Practical steps that actually survive an audit

  • Map Annex I to your product: create a Requirements‑to‑Evidence matrix linking each Annex I requirement to risk controls, verification activities and supporting clinical data. This is the single best control for Annex II audits.
  • Formalise your PRRC role: include a job description, qualifications record and documented responsibilities in your QMS. Auditors ask for this explicitly (Article 15).
  • Treat clinical evaluation as iterative: maintain a living Clinical Evaluation Report (CER) and PMCF plan. Record the rationale when you decide observational PMCF is sufficient versus a prospective clinical study.
  • Use a traceability tool: whether an eQMS or a simple spreadsheet, ensure traceability across change control, CAPA, risk management and technical documentation. Connected workflow reduces audit surprises and speeds up evidence retrieval.
  • Be explicit on equivalence: if you claim equivalence, document the technical, clinical and manufacturing comparators, plus a justification for using their data. If you can’t, plan your own clinical evidence pathway.
  • Integrate PMS outputs into CER: post‑market data should feed clinical evaluation and risk management. Make the loop visible — incident → investigation → CAPA → risk assessment → CER update.

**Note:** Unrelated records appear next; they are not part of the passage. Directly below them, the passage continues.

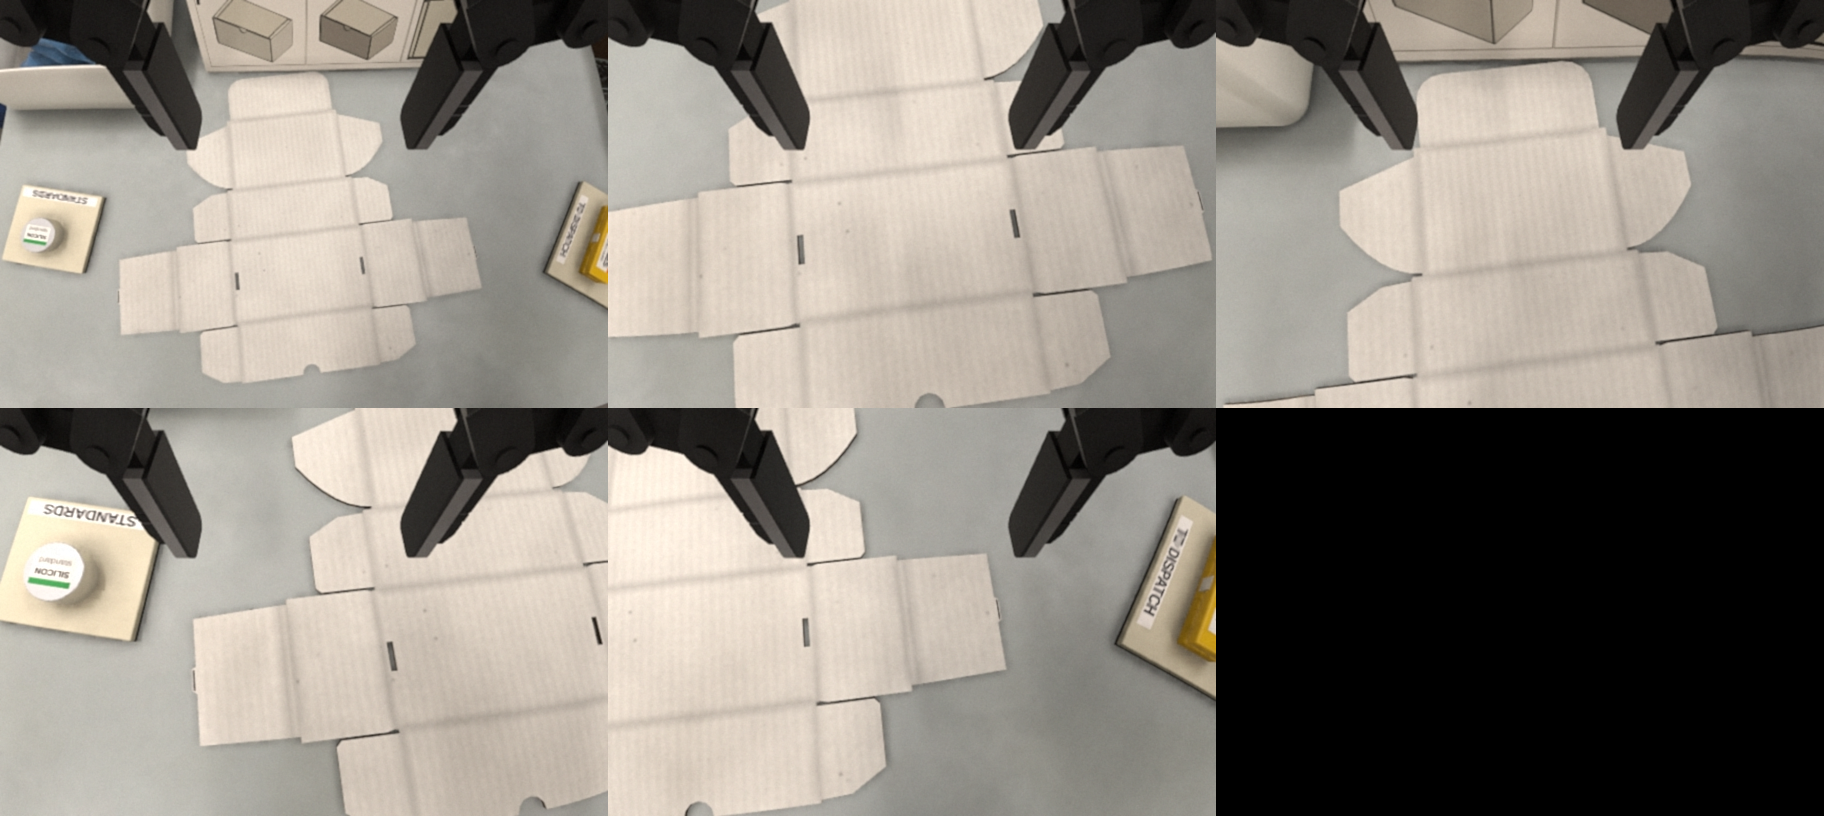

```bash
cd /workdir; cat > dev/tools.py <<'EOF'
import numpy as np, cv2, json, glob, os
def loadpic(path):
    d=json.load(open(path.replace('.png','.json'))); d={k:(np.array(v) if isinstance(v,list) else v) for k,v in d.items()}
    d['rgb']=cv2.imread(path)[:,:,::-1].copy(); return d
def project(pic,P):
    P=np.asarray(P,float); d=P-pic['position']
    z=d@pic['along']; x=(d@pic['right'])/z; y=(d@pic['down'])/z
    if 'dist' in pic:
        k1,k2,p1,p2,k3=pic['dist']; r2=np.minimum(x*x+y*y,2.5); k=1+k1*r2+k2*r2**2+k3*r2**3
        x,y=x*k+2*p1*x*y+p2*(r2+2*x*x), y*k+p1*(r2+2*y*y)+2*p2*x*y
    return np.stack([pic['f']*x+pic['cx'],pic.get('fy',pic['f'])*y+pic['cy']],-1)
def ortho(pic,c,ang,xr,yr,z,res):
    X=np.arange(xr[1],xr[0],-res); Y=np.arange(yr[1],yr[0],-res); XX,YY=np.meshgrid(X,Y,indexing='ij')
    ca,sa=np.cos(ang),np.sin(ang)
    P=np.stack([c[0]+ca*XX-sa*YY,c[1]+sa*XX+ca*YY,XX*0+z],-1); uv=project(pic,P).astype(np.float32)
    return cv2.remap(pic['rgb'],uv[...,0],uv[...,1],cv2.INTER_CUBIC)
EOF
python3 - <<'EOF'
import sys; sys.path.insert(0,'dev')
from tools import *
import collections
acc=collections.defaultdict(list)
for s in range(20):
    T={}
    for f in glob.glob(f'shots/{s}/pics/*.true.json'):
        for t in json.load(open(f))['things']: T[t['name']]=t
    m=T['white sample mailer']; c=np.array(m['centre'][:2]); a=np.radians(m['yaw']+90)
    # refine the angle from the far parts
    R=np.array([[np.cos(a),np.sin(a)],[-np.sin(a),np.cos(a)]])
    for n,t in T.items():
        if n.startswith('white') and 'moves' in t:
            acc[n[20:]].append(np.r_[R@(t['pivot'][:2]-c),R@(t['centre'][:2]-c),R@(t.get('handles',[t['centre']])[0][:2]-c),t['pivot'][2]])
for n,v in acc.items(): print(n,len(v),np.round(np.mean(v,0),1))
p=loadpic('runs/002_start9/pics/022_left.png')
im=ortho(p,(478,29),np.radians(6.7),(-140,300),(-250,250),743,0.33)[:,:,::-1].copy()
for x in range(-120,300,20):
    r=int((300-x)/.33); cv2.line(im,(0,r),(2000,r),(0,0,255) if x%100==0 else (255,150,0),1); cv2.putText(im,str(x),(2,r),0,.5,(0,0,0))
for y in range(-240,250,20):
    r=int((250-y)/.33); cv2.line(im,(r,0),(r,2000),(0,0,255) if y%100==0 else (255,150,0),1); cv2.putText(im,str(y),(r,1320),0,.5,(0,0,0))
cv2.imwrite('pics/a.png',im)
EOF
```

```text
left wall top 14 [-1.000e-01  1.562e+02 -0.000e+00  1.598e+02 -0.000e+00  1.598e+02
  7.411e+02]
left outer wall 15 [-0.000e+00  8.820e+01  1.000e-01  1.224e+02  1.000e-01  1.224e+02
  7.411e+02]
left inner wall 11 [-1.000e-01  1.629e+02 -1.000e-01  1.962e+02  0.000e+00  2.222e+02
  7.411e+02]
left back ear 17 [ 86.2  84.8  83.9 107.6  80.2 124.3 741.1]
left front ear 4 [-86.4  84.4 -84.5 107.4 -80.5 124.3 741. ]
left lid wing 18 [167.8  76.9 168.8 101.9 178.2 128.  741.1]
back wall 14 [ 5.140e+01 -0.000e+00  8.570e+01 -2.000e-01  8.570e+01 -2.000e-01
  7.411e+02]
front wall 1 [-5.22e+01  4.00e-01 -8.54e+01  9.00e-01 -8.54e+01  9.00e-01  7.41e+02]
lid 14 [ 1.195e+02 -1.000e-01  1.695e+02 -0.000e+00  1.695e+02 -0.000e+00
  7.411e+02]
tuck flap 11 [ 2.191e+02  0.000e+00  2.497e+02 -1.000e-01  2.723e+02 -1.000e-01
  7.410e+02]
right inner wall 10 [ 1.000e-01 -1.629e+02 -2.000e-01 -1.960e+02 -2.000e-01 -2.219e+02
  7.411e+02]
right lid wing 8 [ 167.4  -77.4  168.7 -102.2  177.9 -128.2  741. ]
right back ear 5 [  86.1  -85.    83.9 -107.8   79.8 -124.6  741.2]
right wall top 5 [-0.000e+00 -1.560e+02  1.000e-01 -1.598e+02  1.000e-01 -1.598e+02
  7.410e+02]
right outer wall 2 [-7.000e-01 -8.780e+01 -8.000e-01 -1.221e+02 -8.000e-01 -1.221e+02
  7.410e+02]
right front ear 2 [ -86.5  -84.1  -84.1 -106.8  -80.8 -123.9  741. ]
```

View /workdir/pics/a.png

A final, practical note on QMS tooling

An eQMS that supports automated CAPAs, traceability and change impact analysis is not a silver bullet, but it makes life far easier. Look for native workflow integration between document control, risk, CAPA and Technical File modules — being able to pull a traceability report in seconds is worth the subscription for teams approaching a notified‑body audit.

What single MDR requirement gives your team the most trouble in audits — PRRC, clinical evaluation/PMCF, Annex II traceability, or something else?